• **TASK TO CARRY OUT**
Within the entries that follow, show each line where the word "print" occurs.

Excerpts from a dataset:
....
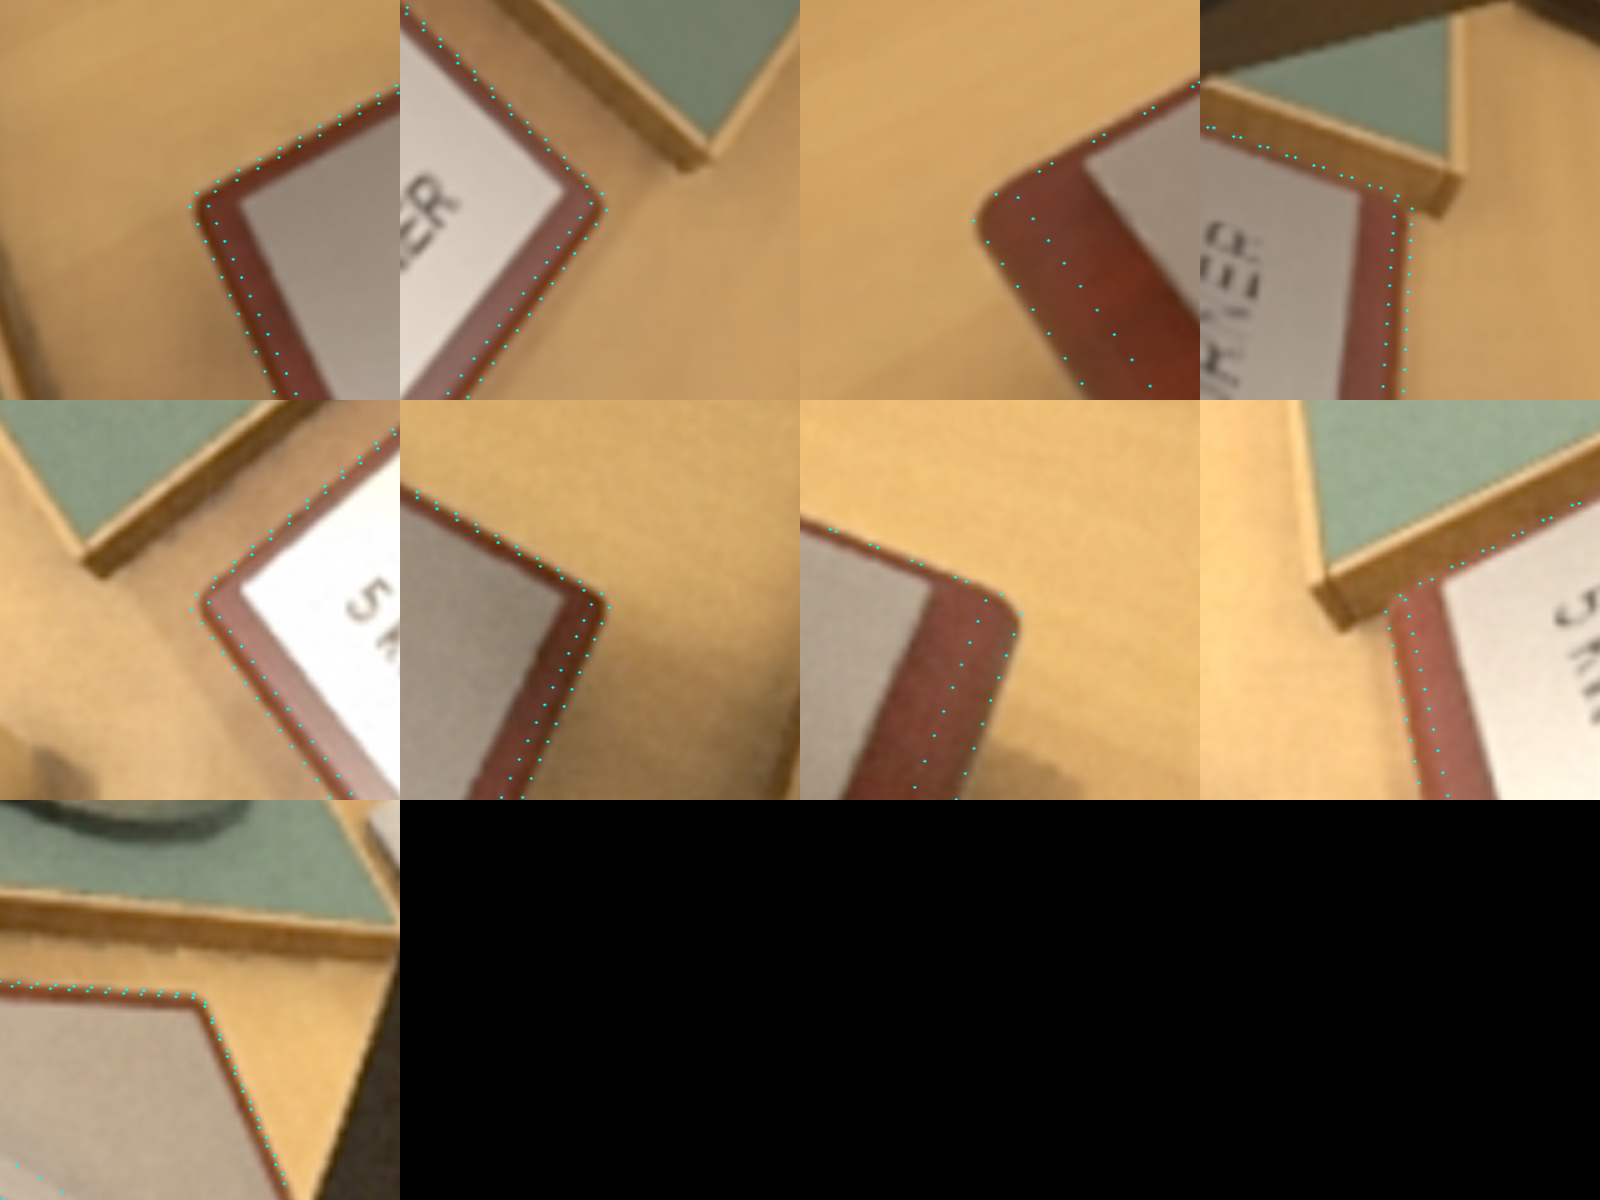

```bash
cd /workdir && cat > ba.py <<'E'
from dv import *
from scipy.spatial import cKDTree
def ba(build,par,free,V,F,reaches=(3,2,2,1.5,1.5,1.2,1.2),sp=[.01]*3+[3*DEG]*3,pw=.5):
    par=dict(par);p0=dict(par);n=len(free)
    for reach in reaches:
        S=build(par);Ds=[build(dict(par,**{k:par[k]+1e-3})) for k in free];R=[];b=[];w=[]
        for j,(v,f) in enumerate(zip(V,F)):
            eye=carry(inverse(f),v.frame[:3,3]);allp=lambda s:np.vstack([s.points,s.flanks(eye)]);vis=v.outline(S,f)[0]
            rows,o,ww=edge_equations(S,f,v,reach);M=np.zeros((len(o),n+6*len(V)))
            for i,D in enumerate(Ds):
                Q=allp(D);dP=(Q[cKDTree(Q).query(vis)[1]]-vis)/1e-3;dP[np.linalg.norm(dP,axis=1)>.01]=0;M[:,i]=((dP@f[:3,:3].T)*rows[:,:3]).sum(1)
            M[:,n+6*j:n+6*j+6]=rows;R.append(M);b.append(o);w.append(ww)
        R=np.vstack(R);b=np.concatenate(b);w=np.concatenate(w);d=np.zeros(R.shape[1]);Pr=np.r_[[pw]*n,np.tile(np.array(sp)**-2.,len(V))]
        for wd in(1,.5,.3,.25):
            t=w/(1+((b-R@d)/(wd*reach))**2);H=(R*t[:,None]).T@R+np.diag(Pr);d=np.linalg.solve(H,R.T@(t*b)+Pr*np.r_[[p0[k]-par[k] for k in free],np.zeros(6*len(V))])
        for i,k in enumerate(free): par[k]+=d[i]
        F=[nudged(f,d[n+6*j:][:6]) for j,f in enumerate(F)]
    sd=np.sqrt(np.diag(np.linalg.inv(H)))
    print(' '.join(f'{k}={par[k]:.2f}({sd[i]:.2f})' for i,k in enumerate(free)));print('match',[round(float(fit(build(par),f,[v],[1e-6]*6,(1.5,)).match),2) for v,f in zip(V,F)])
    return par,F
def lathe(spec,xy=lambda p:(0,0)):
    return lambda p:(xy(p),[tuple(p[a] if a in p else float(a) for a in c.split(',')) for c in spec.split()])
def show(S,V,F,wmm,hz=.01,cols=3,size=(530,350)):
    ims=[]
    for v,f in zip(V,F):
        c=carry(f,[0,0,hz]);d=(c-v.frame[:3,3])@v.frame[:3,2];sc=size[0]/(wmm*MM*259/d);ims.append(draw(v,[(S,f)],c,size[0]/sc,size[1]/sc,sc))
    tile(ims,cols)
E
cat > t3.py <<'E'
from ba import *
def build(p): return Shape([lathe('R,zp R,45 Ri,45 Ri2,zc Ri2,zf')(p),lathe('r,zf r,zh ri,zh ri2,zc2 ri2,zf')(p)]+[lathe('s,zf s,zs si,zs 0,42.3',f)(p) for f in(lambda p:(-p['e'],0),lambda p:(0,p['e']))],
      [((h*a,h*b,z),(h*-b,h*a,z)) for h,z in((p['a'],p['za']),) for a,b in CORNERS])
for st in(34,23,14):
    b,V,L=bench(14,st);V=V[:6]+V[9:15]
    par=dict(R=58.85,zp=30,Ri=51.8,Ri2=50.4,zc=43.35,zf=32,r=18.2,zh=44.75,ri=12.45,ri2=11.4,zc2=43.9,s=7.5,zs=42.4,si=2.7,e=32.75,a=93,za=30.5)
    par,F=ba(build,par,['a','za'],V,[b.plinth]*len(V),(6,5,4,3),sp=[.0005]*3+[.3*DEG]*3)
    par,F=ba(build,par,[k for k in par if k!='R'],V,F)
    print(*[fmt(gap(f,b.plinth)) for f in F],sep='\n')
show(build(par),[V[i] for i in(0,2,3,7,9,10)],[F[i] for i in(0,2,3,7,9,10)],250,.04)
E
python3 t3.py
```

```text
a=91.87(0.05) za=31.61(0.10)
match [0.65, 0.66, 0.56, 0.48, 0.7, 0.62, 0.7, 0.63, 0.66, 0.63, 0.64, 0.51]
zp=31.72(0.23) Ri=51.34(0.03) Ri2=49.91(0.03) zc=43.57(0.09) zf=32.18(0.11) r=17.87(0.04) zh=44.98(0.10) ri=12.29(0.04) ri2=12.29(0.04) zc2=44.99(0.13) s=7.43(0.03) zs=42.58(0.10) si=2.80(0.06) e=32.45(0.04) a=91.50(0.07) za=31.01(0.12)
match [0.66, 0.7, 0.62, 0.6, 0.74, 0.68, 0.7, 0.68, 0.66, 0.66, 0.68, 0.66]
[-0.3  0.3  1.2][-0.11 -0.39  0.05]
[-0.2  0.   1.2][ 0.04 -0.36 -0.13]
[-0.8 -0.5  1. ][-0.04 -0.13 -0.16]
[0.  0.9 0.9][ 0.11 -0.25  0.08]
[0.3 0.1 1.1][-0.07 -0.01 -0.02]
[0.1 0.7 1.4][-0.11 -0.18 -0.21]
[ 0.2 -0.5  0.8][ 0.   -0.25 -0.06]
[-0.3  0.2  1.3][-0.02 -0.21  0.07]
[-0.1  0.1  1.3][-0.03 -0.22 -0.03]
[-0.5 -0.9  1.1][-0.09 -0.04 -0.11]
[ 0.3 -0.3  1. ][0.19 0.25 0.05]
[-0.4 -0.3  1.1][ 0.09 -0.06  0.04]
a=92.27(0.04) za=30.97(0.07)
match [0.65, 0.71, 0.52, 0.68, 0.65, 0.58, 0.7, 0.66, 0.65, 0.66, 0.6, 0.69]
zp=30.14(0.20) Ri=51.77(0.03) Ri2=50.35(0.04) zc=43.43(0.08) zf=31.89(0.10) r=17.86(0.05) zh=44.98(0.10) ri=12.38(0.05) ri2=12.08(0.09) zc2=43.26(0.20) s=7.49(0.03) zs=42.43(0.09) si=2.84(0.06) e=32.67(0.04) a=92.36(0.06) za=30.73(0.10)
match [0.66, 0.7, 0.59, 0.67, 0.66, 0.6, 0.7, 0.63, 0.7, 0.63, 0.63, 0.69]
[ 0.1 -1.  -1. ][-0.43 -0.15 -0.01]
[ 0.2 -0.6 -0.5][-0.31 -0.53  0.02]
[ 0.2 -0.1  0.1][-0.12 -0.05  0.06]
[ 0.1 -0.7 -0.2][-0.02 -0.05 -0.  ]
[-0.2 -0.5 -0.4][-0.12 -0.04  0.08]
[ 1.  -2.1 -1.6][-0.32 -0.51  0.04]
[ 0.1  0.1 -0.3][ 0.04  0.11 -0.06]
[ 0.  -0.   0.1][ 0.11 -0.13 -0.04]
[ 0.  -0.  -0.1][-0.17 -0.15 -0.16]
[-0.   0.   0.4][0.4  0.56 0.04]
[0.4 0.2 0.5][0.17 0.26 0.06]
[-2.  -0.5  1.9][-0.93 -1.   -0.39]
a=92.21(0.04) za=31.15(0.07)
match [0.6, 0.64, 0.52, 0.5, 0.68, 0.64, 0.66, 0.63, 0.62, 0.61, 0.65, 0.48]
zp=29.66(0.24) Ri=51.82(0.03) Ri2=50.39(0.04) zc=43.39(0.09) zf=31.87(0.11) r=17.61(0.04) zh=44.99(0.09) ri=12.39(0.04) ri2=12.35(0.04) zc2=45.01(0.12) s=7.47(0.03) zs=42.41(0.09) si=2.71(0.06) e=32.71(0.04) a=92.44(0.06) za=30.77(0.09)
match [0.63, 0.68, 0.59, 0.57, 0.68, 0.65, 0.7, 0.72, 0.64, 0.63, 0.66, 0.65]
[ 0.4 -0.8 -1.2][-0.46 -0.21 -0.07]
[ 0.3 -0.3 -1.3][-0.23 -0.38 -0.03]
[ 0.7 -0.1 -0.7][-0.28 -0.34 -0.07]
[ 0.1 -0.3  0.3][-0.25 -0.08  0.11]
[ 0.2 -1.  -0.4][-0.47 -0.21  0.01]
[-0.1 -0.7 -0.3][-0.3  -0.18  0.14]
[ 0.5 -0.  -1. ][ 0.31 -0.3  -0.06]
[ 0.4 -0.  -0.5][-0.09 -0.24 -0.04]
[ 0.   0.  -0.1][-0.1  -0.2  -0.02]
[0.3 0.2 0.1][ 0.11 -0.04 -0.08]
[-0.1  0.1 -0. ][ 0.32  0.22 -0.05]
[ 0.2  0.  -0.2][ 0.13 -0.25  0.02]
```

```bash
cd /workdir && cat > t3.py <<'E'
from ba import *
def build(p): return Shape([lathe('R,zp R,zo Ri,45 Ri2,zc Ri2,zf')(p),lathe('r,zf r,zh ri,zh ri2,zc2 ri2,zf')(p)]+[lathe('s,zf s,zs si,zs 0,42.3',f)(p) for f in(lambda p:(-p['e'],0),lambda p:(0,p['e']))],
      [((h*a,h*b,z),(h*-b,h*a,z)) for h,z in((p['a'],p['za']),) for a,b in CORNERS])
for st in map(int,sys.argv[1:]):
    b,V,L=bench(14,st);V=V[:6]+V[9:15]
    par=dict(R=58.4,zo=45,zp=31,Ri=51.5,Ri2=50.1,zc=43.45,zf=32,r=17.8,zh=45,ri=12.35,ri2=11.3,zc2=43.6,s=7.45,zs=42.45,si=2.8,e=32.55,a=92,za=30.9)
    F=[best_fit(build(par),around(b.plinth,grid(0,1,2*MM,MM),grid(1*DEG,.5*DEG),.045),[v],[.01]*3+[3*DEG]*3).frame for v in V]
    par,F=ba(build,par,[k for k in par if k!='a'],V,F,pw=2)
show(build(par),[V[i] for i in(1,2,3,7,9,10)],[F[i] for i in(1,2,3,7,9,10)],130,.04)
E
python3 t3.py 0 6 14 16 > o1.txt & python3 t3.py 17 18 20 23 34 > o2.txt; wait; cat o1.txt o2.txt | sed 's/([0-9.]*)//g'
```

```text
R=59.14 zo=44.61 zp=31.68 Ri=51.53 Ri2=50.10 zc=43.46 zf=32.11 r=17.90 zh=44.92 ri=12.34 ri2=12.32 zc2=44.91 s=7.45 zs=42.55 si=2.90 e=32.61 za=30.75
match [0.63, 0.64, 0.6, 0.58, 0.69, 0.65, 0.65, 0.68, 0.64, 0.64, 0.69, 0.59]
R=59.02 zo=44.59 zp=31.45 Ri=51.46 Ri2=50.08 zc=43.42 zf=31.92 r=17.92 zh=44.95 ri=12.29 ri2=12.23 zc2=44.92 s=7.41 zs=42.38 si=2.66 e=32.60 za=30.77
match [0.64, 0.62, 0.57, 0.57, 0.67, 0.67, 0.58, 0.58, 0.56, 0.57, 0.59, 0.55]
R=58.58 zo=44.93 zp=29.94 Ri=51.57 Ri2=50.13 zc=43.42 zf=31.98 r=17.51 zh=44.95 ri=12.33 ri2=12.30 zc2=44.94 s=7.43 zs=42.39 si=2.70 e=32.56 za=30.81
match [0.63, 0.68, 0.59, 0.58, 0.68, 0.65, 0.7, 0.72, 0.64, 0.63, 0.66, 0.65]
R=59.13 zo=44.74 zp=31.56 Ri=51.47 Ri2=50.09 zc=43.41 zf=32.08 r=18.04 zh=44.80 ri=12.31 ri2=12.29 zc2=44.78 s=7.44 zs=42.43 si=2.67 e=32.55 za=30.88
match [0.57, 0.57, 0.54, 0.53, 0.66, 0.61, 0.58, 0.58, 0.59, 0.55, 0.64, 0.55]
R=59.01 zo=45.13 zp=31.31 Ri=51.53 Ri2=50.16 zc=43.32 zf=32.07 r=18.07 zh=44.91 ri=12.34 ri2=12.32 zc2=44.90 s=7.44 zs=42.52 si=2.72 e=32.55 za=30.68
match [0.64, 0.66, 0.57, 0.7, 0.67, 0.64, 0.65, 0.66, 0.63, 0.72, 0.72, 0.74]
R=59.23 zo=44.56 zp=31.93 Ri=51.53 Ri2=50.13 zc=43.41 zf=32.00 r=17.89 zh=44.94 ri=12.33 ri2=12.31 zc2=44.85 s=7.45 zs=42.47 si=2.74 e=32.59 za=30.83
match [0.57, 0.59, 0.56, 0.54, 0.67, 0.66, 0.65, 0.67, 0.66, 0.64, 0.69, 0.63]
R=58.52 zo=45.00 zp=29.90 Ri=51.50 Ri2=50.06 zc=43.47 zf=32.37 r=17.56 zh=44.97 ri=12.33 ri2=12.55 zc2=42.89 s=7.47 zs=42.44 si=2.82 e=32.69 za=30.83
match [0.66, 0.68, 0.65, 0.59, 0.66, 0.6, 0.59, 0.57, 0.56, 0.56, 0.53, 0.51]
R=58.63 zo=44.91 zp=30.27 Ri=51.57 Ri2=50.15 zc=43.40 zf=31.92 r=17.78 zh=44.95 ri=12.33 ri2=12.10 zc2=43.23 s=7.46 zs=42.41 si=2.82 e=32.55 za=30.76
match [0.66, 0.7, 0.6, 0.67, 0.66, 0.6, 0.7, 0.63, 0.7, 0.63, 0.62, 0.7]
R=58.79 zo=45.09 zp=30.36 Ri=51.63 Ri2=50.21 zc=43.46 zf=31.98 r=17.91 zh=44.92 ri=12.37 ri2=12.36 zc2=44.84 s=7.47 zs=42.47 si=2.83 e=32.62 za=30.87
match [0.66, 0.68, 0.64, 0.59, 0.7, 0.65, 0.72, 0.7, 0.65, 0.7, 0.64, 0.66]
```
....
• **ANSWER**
    print(' '.join(f'{k}={par[k]:.2f}({sd[i]:.2f})' for i,k in enumerate(free)));print('match',[round(float(fit(build(par),f,[v],[1e-6]*6,(1.5,)).match),2) for v,f in zip(V,F)])
    print(*[fmt(gap(f,b.plinth)) for f in F],sep='\n')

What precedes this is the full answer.